Lara: Nasci perto do mar e velejei desde pequena pelas ilhas da Bahia. Por muito tempo isso foi minha grande paixão, mas aí conheci o cinema. E quando comecei a trabalhar com audiovisual, entre um set de filmagem e uma saída de barco, uma frase vibrava em minha cabeça: “o cinema é salgado.” Então eu me perguntava, mas o que o cinema tem a ver com o mar?  Talvez num primeiro olhar pareçam coisas diferentes, mas no fundo sempre me pareceram próximos em sua infinidade de emoções, na capacidade de unir e surpreender e porque nos permitem viajar. O Cinema e Sal surge desse encontro e desse sentimento que sempre me acompanhou. Há 20 anos frenquentando as ilhas do arquipélago de Cairu, caminhando pelas ruas de areia, dois sons me chamavam a atenção, o do mar e o da televisão. Então veio a pergunta, se somos todos consumidores de imagens, por que não podemos ser produtores delas? Se cada um não contar sua história, alguém vai contar, e aí só Deus sabe como vai ser, a gente vira refém. Por isso oficinas de cinema para crianças e adolescentes do arquipélago, para que possam contar sua própria história através do cinema. Sendo assim armamos um cinema ao ar livre em cada uma das três ilhas que visitamos e passamos os filmes feitos nas aulas. Porque ver a própria história na tela é uma maneira de lembrar sempre que ela existe e que está viva.

Capitolina: O que mais chamou sua atenção nessas andanças e na convivência com as crianças que participam do projeto?

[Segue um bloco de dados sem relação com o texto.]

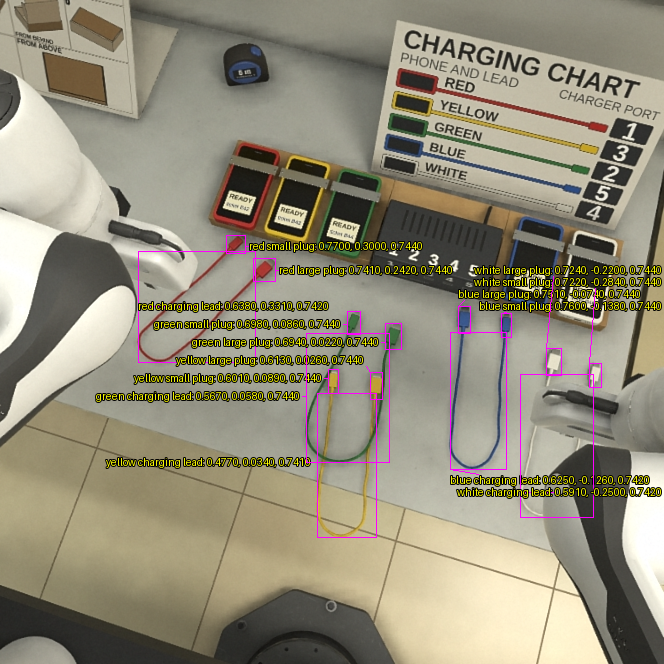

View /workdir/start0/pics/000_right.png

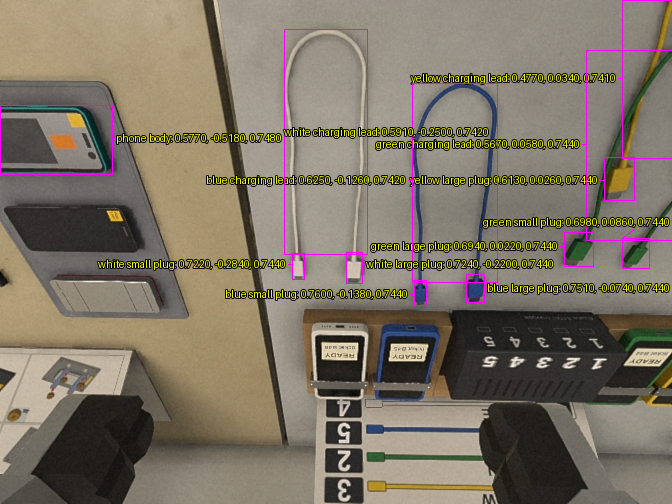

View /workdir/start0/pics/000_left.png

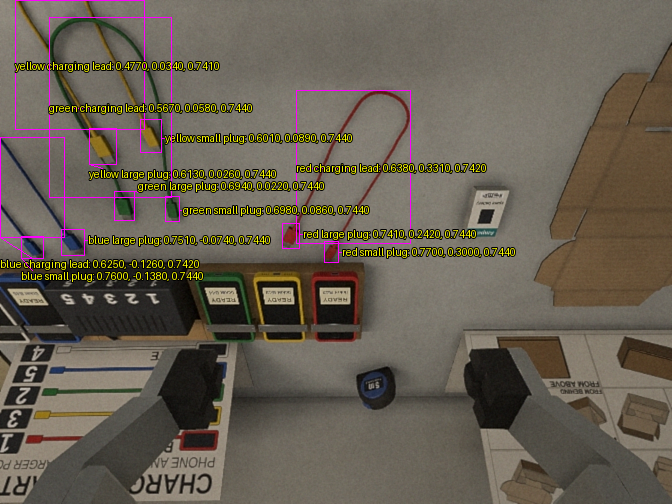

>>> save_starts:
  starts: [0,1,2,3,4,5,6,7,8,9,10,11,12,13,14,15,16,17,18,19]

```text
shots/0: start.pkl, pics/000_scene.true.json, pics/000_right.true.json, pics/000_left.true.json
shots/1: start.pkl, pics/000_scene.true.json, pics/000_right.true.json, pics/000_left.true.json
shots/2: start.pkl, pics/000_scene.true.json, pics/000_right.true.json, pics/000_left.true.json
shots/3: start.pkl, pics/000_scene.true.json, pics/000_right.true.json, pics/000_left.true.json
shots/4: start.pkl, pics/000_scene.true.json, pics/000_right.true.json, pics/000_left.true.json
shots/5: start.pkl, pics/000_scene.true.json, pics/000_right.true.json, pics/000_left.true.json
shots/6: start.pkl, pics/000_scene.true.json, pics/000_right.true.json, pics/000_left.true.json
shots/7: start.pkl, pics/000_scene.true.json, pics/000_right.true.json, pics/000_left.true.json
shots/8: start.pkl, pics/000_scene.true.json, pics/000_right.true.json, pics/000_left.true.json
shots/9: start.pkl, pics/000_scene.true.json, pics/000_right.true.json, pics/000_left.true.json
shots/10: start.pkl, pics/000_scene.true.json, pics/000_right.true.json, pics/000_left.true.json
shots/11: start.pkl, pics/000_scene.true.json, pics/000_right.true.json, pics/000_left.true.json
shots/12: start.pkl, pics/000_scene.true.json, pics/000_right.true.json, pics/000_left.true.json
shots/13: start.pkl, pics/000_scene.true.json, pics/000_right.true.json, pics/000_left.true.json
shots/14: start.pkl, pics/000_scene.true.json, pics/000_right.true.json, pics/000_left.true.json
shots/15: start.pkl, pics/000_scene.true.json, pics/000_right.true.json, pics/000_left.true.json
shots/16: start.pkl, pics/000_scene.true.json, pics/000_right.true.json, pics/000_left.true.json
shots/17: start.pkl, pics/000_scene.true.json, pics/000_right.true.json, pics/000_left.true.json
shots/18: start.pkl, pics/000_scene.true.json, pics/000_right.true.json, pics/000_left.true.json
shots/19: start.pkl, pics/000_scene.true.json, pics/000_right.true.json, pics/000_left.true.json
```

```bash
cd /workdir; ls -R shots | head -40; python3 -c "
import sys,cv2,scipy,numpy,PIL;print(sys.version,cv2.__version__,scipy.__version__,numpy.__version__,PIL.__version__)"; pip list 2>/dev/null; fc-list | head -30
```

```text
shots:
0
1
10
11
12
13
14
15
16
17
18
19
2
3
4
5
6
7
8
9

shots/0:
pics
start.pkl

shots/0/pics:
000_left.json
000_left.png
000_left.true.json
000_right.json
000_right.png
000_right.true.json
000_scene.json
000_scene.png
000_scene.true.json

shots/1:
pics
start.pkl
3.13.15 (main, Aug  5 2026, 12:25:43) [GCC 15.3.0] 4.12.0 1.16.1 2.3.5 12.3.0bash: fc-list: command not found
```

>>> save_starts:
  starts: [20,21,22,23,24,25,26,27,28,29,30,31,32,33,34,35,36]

Lara: Que existe história em todo lugar. Em toda criança e em adulto também. Que o audiovisual é também orgânico, instintivo, é exercitar os olhos e ouvidos. É como se os filmes já existissem nessas ilhas, dentro da gente, dentro das crianças. Aí vem o cinema e as oficinas pra ajudar a identificar esses filmes e capturá-los com câmera. Acho que isso é uma luta, qual história vai ser contada e qual história vai ser esquecida? Como uma história vai ser contada? As crianças têm o direito de contar, as pessoas nativas dos arquipélagos têm o direito de contar. É a imagem como resistência, como território, e como respeito a esse espaço.

(fonte: Facebook)

Capitolina: Você acha que daí surgirão futuros cineastas?

Lara: Mais do que futuros cineastas, pessoas que possam contar histórias através do audiovisual, ou que saibam que isso é possível. Ou que mesmo sendo público, estejam conscientes de que tudo o que está no cinema, na TV ou na internet é uma escolha de alguém e que pode ser nossa escolha também. Acho que o desejo é justamente contribuir para que o audiovisual, que já é algo cotidiano de maneira passiva, seja cotidiano de maneira ativa, seja um direito do ser humano, não um privilégio ou objeto de vaidade. O projeto vai doar uma câmera GoPro e uma coleção de curtas baianos do cineclueb Mario Gusmão doado pela Dimas pra cada ilha, um pequeno estímulo pra que as crianças possam continuar filmando.

 

Capitolina: Você acha que faltam incentivos, como o projeto de vocês, pra aproximar o cinema das crianças e adolescentes? No sentido de criação e uma visão mais crítica das coisas.

Lara: Existem alguns incentivos, algumas iniciativas, mas falta muito. Enquanto isso não for algo cotidiano e encarado como um direito de todos, vai continuar faltando. É preciso trabalhar a acessibilidade audiovisual e uma visão crítica. Um mundo audiovisual, assim como qualquer outro setor, traz a exclusão audiovisual, está tudo no mesmo pacote.

Capitolina: Você se vê nessas crianças que, pela primeira vez, estão entrando em contato com o fazer cinema?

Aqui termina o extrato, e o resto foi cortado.